Angular	Signal	Signal	Signal
position	provided	provided	provided
on rotary	at	at	at	Resultant operation of
board	DCO1	DCO2	DCO3	downstream light string
A	NONE	NONE	NONE	No LEDs lit
B	+		−	DCO1 positively biased
				with respect to DCO3
C		+	−	DCO2 positively biased
				with respect to DCO3
D		−	+	DCO3 positively biased
				with respect to DCO2
E	−		+	DCO3 positively biased
				with respect to DCO1
F	−	−	+	DCO3 positively biased
				with respect to DCO1 and
				DCO2
G	+	+	−	DCO1 and DCO2
				positively biased with
				respect to DCO3
H	F1	F2	COM	Follows input LED light
				string polarity

It should be understood that the ultimate illumination pattern resulting on the four color light string will depend on the construction and arrangement of the four LED light bulbs, their positions on the string etc. For guidance in this regard, the applicant's copending U.S. patent application directed to an All Holidays Lighting System may be consulted as described in U.S. patent application Ser. No. 13/694,754 entitled Apparatus and Method for Controlling LED Light Strings, filed Dec. 31, 2012.

Additional balancing springs 139 and 169 may be provided on input board 130 and output board 160 as desired or required due to the addition of color signal springs. Finally, the four LED light string arrangement may be extended to larger more color divers systems by application of the teachings of this disclosure.

It should be appreciated that by simply changing the rotary board with a differently configured rotary board, different interconnection patterns and resultant biases may be achieved to drive light string illumination and/or provide pass-through functionality from a “leader” string. It is also important to note that the input and output boards and most other parts of the rotary switch are identical in construction with only the number of springs and type of rotary board used being changed to significantly change the functionality of the rotary switch. In fact, a single rotary board can be configured to accommodate a plurality of colored light string systems of differing numbers of LED colors all within one unit.
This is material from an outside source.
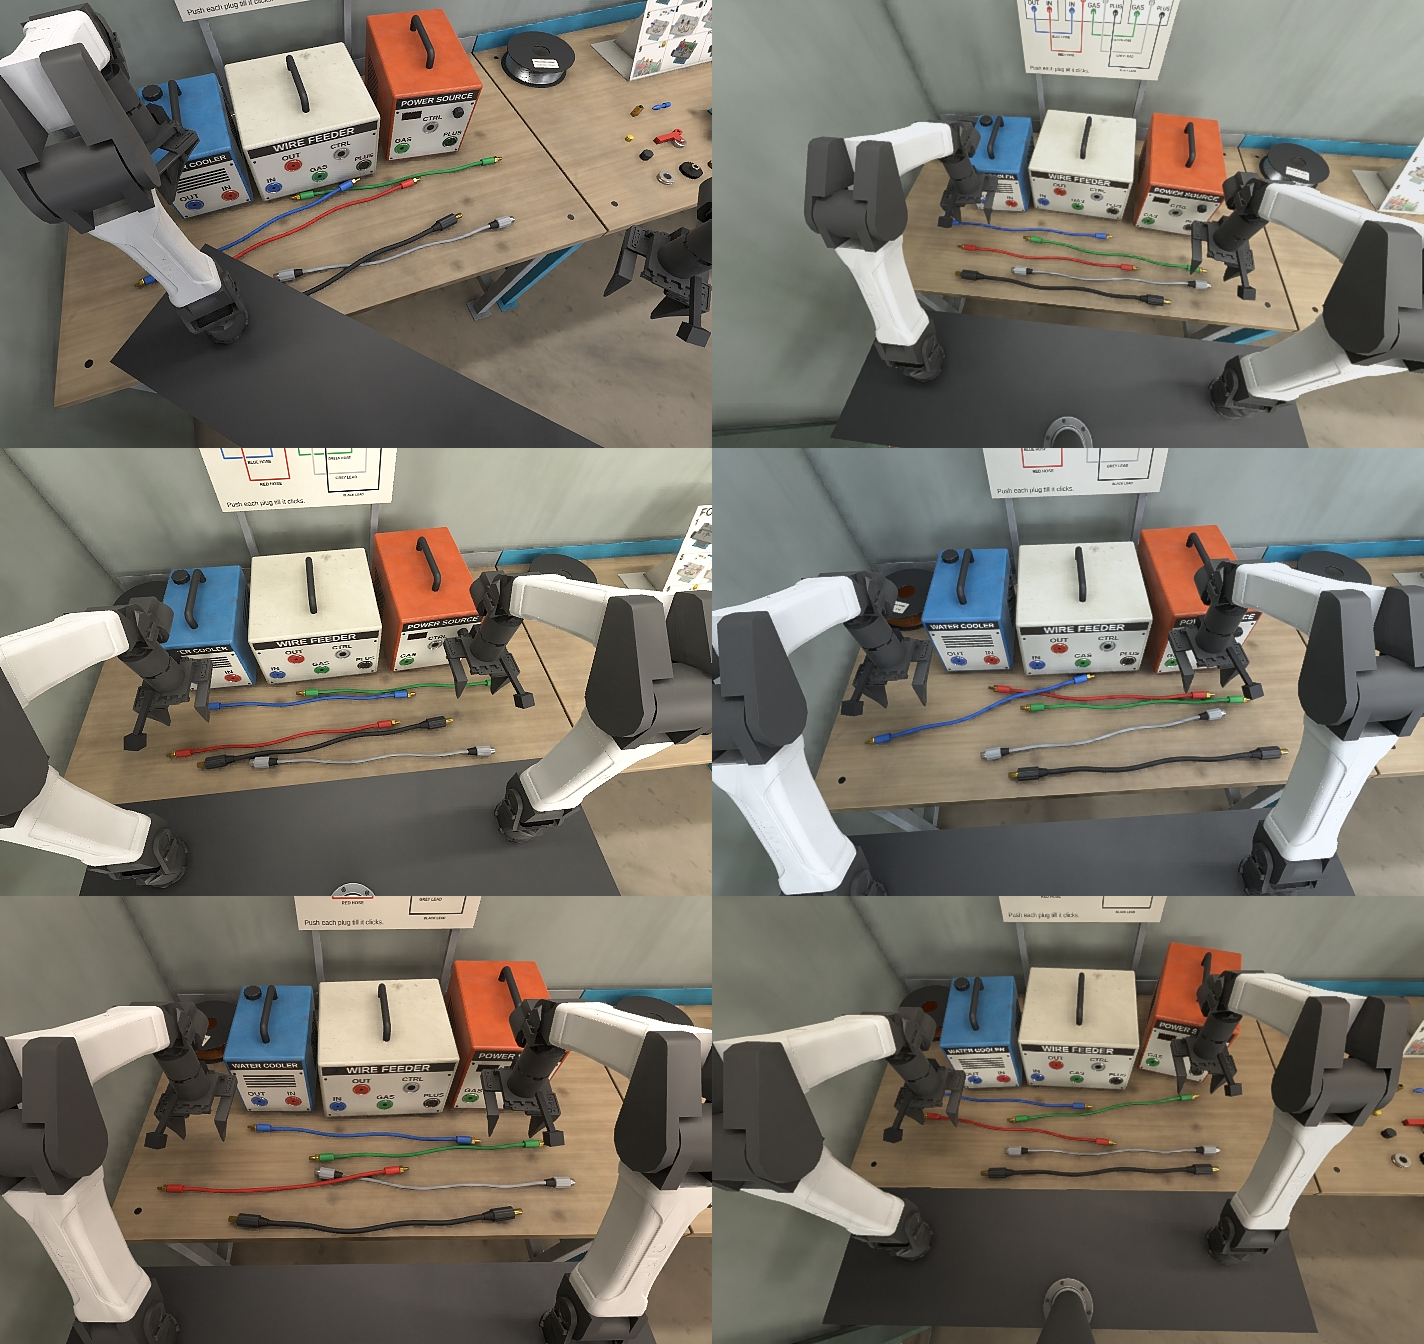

Although various embodiments, which incorporate the teachings of the present invention have been shown and described in detail herein, those skilled in the art can readily devise many other varied embodiments that still incorporate these teachings.

Claims

1. A rotary switch for controlling a light string, said rotary switch comprising: an input board for receiving power, said input board conditioning said power to provide output DC power at a pair of output power leads;an output board connected to a light string at a pair of color signal leads;a rotary board having a first side and a second side and disposed between said input board and said output board, said first side of said rotary board facing said input board and having a plurality of concentric annular conductive rings, said concentric annular conductive rings making electrical contact with a pair flexible electrical connectors coupled to said input board and said pair of output power leads, said second side of said rotary board facing said output board and having a plurality of custom electrical connection patterns on said bottom side, said rotary board having electrical conductors extending through the rotary board so as to electrically connect said plurality of concentric annular conductive rings to said plurality of custom electrical connection patterns, said plurality of custom electrical connection patterns making electrical contact with a pair flexible electrical connectors coupled to said output board and said pair of color signal leads; andsaid rotary switch providing a variable DC power pattern to said light string according to electrical connections made with said plurality of custom electrical connection patterns.

2. The rotary switch of claim 1 wherein said input board includes an AC-to-DC converter for providing said DC power at said pair of output leads.